Mercredi 18 Août 2010 à 05:01 | Lu 14330 fois I 16 commentaire(s)

Philippe Cohen
Journaliste à Marianne, rédacteur en chef de Marianne2.fr et co-responsable du service politique... En savoir plus sur cet auteur

Le mois de juin a vu se déclencher une guerre sans merci au sein même de l'establishment. Enjeu : le contrôle du quotidien Le Monde et de son groupe. Une lourde défaite de l'Elysée.


Comment Sarkozy a offert Le Monde à ses ennemis

La reprise du monde a été l'une des « plantades » les plus abouties de la Sarkozie au cours de cette année. A priori, personne ne pouvait imaginer que l'Elysée se mêlerait d'un dossier passablement compliqué. Imagine-t-on un Président de gauche se mêler de la reprise du Figaro ou du Point ? Désireux de s'affranchir de tous les tabous, Nicolas Sarkozy a voulu aussi briser deux principes : le premier voulant que la presse, comme la justice soit indépendante du pouvoir politique, et le second voulant que les affaires de gauche et de droite se règlent au sein de chaque camp.

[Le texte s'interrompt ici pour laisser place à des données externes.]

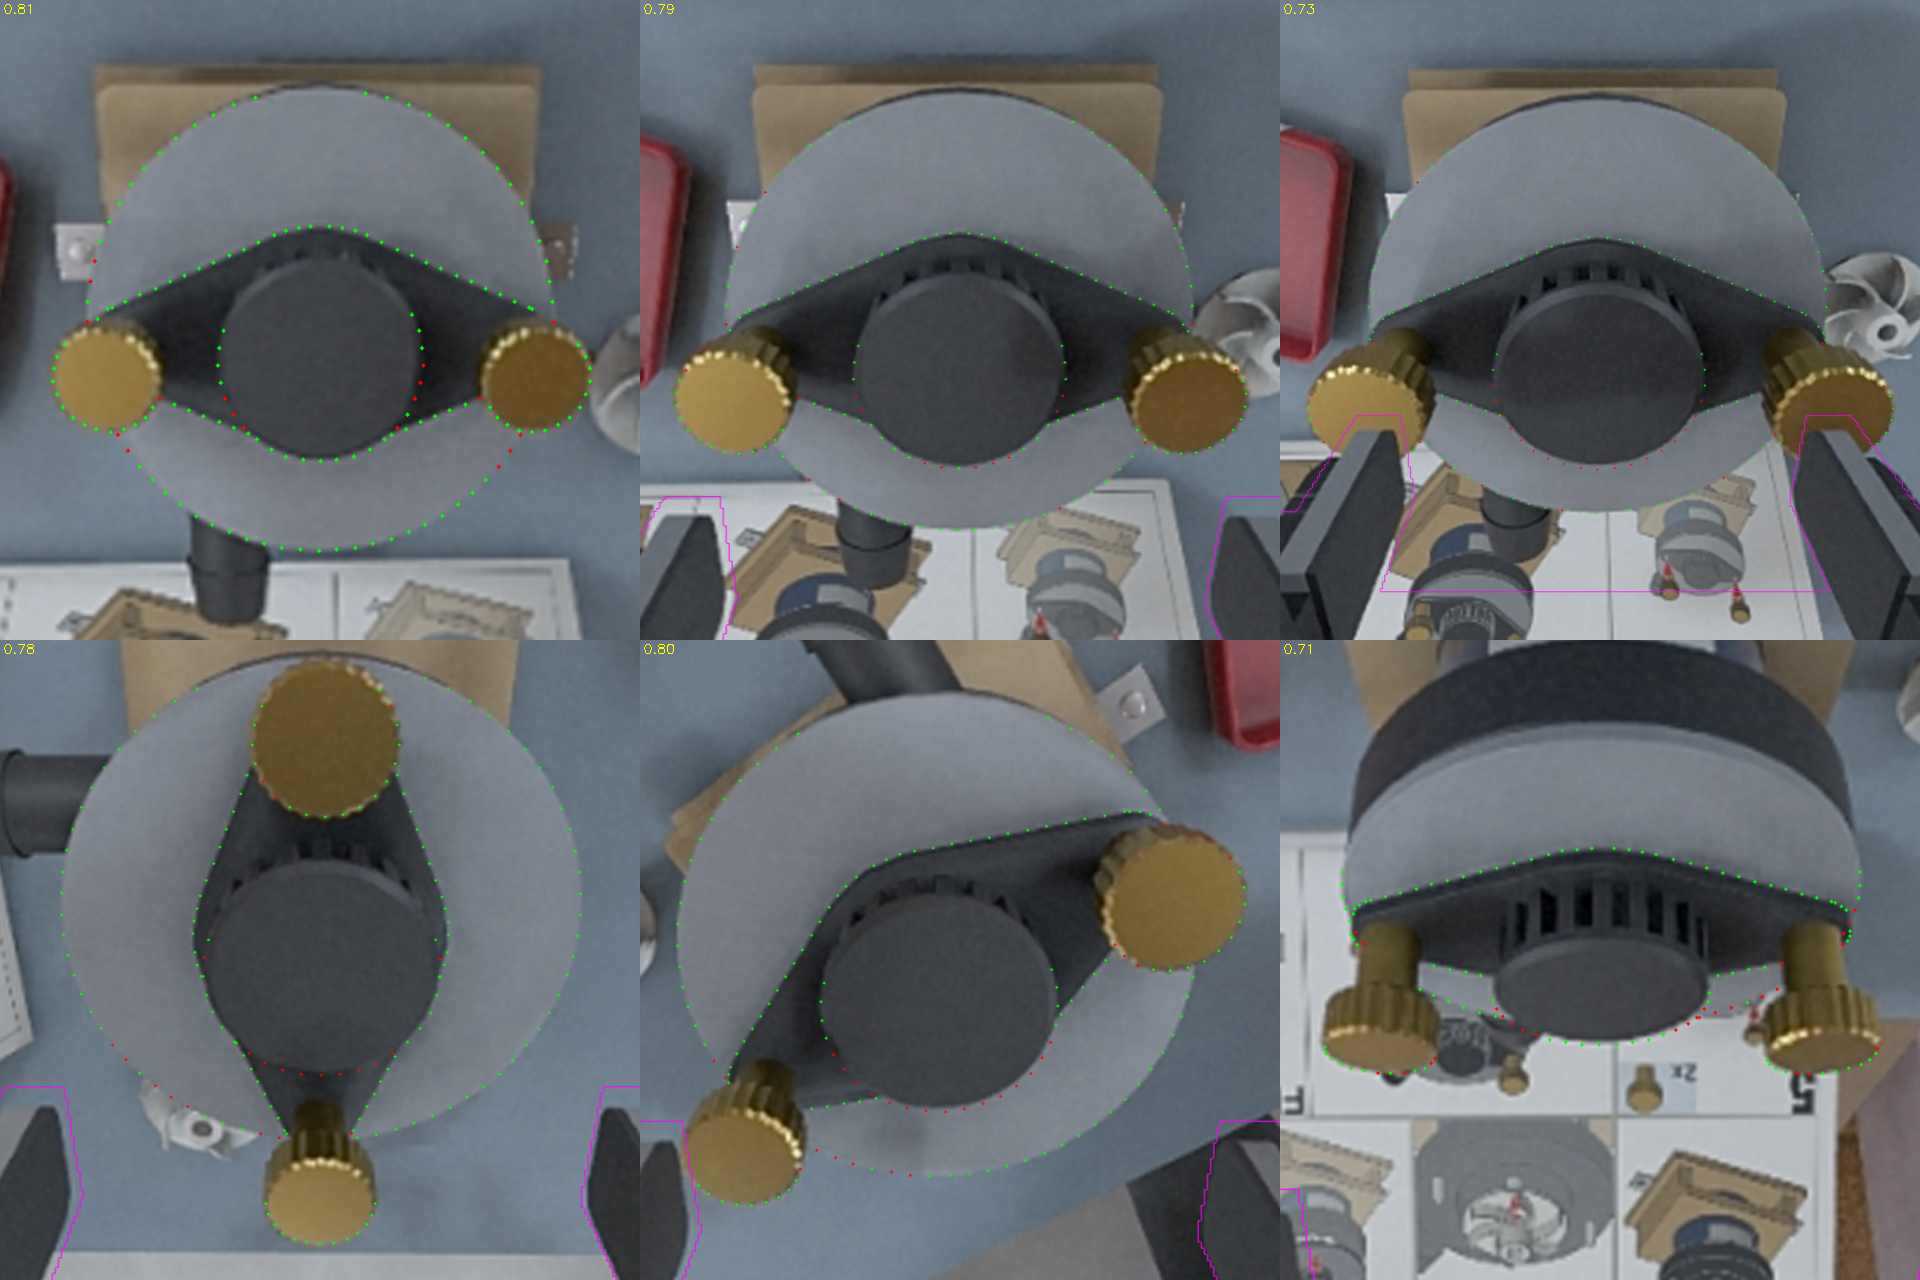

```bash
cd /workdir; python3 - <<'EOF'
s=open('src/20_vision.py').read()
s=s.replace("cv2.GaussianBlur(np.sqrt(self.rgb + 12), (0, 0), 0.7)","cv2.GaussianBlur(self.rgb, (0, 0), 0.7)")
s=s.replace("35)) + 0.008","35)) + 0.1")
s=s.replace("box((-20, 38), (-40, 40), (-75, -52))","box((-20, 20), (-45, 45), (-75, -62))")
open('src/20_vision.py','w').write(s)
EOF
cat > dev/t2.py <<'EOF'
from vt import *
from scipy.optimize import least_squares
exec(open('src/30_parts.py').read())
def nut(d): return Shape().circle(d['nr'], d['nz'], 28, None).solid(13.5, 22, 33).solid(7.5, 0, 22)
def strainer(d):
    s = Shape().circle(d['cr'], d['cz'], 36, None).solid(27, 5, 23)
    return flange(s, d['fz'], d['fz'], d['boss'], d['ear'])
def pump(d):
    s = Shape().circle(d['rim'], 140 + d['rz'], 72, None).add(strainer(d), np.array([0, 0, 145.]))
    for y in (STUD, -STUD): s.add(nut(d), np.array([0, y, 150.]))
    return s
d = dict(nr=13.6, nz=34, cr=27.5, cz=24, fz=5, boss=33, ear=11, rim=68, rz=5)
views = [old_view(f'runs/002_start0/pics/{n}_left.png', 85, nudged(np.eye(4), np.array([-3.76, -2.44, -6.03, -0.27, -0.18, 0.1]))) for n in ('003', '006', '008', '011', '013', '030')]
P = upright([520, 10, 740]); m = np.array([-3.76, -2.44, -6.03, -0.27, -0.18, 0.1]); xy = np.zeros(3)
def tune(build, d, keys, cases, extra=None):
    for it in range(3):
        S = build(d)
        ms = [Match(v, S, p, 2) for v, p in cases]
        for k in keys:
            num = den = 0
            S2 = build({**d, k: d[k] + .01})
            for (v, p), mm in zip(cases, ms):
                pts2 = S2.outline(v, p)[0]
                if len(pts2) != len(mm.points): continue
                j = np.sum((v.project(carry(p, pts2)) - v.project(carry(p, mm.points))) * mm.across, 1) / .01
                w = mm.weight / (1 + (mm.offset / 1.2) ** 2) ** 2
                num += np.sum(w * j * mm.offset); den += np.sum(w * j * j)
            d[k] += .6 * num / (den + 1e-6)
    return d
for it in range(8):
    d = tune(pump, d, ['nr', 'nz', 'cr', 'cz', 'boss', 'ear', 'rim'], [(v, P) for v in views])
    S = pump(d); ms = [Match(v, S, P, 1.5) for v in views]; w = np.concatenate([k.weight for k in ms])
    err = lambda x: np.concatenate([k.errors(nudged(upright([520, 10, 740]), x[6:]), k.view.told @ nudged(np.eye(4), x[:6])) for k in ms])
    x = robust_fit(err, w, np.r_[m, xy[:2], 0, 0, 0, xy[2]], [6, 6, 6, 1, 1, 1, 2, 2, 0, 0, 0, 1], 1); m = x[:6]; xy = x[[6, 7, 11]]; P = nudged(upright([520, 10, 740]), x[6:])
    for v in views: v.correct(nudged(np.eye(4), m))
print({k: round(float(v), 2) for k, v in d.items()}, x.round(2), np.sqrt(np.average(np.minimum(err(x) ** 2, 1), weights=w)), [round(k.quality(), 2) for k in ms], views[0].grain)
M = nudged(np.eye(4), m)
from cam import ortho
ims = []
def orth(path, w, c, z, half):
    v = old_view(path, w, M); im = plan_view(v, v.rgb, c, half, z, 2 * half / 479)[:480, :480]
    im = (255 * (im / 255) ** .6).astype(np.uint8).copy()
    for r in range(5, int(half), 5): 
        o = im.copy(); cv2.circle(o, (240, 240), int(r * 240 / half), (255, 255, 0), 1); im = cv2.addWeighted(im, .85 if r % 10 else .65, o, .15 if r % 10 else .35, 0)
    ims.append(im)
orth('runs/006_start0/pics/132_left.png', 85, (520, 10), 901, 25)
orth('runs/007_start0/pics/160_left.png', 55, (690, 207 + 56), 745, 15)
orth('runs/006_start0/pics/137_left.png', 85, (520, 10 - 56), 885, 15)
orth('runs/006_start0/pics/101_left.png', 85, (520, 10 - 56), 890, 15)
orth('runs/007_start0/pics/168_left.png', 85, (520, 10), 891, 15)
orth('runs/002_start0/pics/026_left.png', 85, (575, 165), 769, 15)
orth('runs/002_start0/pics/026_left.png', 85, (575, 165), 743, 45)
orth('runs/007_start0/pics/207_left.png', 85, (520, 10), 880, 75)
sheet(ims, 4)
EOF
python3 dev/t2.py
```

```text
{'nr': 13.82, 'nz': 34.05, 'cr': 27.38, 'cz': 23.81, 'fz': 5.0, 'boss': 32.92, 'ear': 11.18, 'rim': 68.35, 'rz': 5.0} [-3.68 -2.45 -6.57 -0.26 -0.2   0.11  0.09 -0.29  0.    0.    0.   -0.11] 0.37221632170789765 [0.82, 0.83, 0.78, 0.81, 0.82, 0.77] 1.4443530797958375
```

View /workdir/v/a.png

A l'origine, Claude Perdriel était le mieux placé pour bénéficier des faveurs de la rédaction du quotidien du soir, le premier actionnaire du groupe. L'affaire paraissait bien emmanchée lorsqu'il s'est déclaré, même si la proposition du patron du Nouvel Observateur paraissait quelque peu légère sur le plan financier, comme Marianne l'a souligné dès le départ.
Inquiet de voir se profiler le risque de reprise par le trio Bergé-Niel-Pigasse, dit BNP, franchement ancré à gauche, le président a donc voulu mettre le paquet, laissant entendre à Eric Fottorino, Pdg du Monde, que l'Etat pourrait se montrer moins généreux envers le groupe Le Monde si BNP l'emportait. Il n'en fallait pas plus pour rendre impossible la reprise par Perdriel, devenu brusquement - et peut-être de façon injuste - « le candidat de l'Elysée » et pour jeter les salariés du Monde dans les bras du trio BNP. La proximité supposée entre Prisa et Alain Minc et surtout le fait qu'Orange, dirigée par un ami de Sarkozy, se joigne à Perdriel pour ruiner ses ambitions aux yeux des journalistes du Monde et de Télérama. L'épisode s'est donc clos le lundi 28 juin par une victoire nette et sans bavures du trio BNP.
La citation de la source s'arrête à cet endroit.